Recommended shared statuses:

  • canonical
    • reviewed entry that should rank first for its topic cluster
  • superseded
    • historical entry kept for provenance but replaced by a newer canonical entry
  • needs_review
    • entry stays visible in history but is flagged as lower-trust for shared recall

active remains a local-cache concept for knowledge.active.jsonl, not a shared-log status.

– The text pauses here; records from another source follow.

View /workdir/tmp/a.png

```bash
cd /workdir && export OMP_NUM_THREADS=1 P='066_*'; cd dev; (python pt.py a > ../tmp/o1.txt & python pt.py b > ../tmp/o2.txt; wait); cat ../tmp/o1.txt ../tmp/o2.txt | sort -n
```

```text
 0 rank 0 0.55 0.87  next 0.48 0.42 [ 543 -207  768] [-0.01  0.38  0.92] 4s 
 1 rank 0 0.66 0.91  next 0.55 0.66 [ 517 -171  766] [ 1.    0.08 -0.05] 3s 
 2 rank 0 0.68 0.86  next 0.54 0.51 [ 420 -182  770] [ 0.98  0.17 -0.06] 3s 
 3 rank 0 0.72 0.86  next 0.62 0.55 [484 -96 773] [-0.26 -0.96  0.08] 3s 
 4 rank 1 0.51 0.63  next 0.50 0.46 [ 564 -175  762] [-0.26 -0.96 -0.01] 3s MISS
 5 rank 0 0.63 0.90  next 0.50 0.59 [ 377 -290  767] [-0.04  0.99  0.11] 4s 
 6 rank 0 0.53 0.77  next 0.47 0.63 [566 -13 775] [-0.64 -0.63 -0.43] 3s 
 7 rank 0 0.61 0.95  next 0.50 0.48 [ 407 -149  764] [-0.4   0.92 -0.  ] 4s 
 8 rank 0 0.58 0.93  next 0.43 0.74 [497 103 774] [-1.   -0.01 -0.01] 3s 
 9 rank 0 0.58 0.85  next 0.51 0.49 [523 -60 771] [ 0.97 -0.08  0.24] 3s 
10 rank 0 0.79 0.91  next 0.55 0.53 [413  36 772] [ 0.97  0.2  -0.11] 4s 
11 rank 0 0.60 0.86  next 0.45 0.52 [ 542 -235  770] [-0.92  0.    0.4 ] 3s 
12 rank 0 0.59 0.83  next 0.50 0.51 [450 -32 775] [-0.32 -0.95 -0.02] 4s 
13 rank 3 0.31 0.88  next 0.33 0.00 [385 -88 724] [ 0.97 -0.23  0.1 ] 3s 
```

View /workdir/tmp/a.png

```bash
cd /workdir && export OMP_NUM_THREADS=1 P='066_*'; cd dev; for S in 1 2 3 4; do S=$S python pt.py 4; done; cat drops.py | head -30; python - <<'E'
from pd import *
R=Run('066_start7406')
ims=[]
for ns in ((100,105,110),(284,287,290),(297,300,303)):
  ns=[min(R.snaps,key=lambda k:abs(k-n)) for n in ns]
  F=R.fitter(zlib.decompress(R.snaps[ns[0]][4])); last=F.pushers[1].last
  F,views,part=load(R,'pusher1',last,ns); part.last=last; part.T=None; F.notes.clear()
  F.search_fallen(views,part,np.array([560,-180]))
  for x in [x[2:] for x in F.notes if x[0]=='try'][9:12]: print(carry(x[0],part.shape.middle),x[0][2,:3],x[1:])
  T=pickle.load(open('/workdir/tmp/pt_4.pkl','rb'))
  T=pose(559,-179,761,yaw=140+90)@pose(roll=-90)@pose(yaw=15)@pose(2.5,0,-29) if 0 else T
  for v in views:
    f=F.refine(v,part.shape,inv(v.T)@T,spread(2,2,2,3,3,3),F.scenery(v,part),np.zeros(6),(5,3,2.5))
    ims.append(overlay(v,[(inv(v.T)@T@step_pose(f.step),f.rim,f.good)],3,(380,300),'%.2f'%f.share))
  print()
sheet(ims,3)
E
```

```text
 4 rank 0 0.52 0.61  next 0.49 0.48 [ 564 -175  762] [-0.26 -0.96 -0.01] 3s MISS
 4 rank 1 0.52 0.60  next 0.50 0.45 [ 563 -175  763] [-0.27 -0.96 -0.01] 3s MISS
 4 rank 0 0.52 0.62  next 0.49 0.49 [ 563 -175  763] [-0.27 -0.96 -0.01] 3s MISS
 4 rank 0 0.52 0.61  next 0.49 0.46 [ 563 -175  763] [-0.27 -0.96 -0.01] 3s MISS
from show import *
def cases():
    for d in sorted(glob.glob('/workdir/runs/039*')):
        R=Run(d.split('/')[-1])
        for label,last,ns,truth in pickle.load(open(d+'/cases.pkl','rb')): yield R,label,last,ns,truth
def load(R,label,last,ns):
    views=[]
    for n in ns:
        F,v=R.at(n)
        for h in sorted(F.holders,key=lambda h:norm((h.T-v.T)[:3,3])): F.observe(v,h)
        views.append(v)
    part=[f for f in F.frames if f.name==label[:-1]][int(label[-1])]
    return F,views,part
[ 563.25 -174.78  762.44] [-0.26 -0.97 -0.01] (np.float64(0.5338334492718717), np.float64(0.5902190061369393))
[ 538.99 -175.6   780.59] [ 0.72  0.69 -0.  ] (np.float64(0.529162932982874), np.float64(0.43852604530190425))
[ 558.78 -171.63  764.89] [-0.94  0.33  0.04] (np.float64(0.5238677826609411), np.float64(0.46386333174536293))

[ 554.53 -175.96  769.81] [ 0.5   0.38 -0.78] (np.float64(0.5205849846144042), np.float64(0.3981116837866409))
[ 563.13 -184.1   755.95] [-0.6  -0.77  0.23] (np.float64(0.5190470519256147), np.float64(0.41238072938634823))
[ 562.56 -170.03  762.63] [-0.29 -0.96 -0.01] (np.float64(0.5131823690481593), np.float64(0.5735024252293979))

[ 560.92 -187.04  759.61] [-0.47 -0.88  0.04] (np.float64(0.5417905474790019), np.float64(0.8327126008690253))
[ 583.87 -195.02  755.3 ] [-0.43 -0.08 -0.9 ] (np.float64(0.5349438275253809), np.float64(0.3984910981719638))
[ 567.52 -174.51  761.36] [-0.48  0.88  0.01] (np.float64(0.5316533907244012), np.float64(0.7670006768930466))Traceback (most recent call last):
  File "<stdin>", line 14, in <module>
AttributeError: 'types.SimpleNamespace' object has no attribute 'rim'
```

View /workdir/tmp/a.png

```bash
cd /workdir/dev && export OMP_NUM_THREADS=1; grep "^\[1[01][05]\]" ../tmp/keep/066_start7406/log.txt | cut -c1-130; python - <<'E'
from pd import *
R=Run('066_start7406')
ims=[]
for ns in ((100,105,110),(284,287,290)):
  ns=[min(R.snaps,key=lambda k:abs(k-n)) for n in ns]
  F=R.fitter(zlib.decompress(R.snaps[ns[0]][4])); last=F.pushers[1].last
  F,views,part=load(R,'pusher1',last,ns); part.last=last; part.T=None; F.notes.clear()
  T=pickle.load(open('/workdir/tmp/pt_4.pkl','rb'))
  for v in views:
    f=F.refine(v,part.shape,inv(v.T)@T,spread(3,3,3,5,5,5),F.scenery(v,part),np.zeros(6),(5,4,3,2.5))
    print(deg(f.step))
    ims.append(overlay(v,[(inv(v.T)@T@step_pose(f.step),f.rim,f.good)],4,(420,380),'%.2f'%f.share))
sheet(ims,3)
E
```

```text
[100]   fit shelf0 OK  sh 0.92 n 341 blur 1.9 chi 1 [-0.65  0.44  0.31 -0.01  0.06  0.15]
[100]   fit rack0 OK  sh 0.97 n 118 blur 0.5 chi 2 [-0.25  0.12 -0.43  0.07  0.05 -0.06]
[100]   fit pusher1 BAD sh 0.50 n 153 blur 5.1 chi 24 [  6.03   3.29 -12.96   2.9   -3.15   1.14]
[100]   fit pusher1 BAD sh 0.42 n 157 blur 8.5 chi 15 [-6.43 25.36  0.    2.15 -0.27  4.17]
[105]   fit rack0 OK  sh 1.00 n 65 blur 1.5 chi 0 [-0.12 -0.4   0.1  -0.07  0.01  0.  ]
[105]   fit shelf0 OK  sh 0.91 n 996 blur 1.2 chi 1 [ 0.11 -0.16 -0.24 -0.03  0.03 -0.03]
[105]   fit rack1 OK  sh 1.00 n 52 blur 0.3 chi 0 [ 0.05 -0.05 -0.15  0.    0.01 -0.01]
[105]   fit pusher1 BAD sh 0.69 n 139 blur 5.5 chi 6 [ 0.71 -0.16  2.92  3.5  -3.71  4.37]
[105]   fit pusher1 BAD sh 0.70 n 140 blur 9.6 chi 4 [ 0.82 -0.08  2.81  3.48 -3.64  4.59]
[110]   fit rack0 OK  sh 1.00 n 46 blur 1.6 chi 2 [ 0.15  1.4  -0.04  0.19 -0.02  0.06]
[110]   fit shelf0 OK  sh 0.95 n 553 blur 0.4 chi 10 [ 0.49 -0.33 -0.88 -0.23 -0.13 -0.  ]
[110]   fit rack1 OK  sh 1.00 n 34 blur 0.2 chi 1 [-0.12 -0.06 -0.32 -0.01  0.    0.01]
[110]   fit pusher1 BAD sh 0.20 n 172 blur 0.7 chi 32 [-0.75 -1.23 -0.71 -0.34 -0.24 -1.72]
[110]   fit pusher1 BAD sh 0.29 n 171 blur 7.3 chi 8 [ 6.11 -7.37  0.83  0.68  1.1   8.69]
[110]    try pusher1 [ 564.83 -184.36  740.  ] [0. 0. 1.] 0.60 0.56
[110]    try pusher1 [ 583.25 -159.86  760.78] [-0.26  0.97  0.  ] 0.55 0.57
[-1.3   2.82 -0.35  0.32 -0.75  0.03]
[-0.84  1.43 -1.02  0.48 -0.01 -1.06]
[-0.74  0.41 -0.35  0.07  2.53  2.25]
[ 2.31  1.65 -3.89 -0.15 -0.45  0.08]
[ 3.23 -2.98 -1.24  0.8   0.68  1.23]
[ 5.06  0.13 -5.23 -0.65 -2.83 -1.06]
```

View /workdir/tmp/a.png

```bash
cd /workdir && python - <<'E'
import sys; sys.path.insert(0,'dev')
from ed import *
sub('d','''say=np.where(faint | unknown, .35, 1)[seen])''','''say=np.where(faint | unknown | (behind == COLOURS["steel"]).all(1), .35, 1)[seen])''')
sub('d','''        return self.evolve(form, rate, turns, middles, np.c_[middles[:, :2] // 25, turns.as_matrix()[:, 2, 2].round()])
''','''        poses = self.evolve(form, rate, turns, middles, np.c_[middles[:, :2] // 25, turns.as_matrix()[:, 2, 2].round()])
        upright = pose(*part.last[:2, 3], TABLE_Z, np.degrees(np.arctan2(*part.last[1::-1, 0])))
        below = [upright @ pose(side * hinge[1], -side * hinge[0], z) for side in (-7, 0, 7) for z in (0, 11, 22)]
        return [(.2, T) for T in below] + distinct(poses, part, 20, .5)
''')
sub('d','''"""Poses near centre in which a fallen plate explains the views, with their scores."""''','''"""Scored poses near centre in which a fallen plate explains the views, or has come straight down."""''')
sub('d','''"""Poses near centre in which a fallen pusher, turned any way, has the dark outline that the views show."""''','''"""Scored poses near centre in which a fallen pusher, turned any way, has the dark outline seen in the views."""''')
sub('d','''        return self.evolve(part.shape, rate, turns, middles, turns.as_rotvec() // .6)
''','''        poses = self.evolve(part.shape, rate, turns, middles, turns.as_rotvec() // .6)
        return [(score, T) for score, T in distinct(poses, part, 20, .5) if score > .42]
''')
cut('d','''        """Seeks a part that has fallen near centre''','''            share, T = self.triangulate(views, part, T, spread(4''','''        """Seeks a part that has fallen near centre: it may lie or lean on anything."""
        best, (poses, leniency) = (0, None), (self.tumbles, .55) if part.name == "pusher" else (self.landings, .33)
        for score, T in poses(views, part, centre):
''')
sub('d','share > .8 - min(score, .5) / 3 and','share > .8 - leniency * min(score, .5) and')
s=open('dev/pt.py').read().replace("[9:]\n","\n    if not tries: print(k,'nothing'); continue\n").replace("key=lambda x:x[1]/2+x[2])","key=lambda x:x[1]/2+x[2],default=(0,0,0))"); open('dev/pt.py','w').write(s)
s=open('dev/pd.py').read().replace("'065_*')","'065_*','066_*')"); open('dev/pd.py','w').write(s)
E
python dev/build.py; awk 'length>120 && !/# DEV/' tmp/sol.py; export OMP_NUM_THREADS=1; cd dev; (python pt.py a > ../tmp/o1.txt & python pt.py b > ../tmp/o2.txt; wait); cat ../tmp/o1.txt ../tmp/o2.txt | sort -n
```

The intended UX is a dedicated /lavra-curate workflow:

  1. --dry-run gathers candidates from knowledge.audit.jsonl, knowledge.active.jsonl, and raw knowledge.jsonl, then prints the exact JSONL lines that would be appended.
  2. --apply requires explicit confirmation and appends only the reviewed lines.

Guardrails:

  • no hook path can invoke --apply
  • review_reason is required for each curated append
  • --apply must fail if the proposal content changed since review generation
  • /lavra-learn stays focused on capture quality and does not do shared-history cleanup

This keeps local sanitization and shared memory curation separate: local caches can be opinionated, while the committed shared log stays additive and auditable.

Searching manually

Knowledge entries are indexed by domain terms — framework names, error codes, API names, gotcha keywords. Search with whatever you’d naturally reach for when debugging:

Mid-session, use the slash command to inject relevant entries into your agent’s context:

/lavra-recall oauth redirect
/lavra-recall rls context postgres
/lavra-recall nfse E0014

Or search directly from the shell:

# Keyword search (SQLite FTS5 + BM25 ranking, Porter stemming)
.lavra/memory/recall.sh "authentication"

# Filter by knowledge type
.lavra/memory/recall.sh "postgres" --type investigation

# Include archived entries (older than 5000 lines)
.lavra/memory/recall.sh "pydantic" --all

# Show recent entries
.lavra/memory/recall.sh --recent 10

# Show stats
.lavra/memory/recall.sh --stats

Curating knowledge

Raw knowledge comments logged during work are functional but often terse. /lavra-learn reviews recently closed beads and rewrites knowledge entries to be more searchable, better tagged, and useful to future sessions:

/lavra-learn beads-abc beads-xyz

/lavra-work calls /lavra-learn automatically at the end of each bead. /lavra-checkpoint prompts you to run it if it detects captured knowledge. If you’ve been coding outside the pipeline — direct edits, quick fixes, exploratory work, run /lavra-checkpoint (to file beads for what was fixed/changed, which will prompt to run /lavra-learn) or run /lavra-learn directly, before ending the session to curate whatever you captured.

/lavra-learn improves the quality of captured entries. It does not currently perform shared-memory cleanup or rewrite older memories. That later layer is tracked separately in the shared-curation design.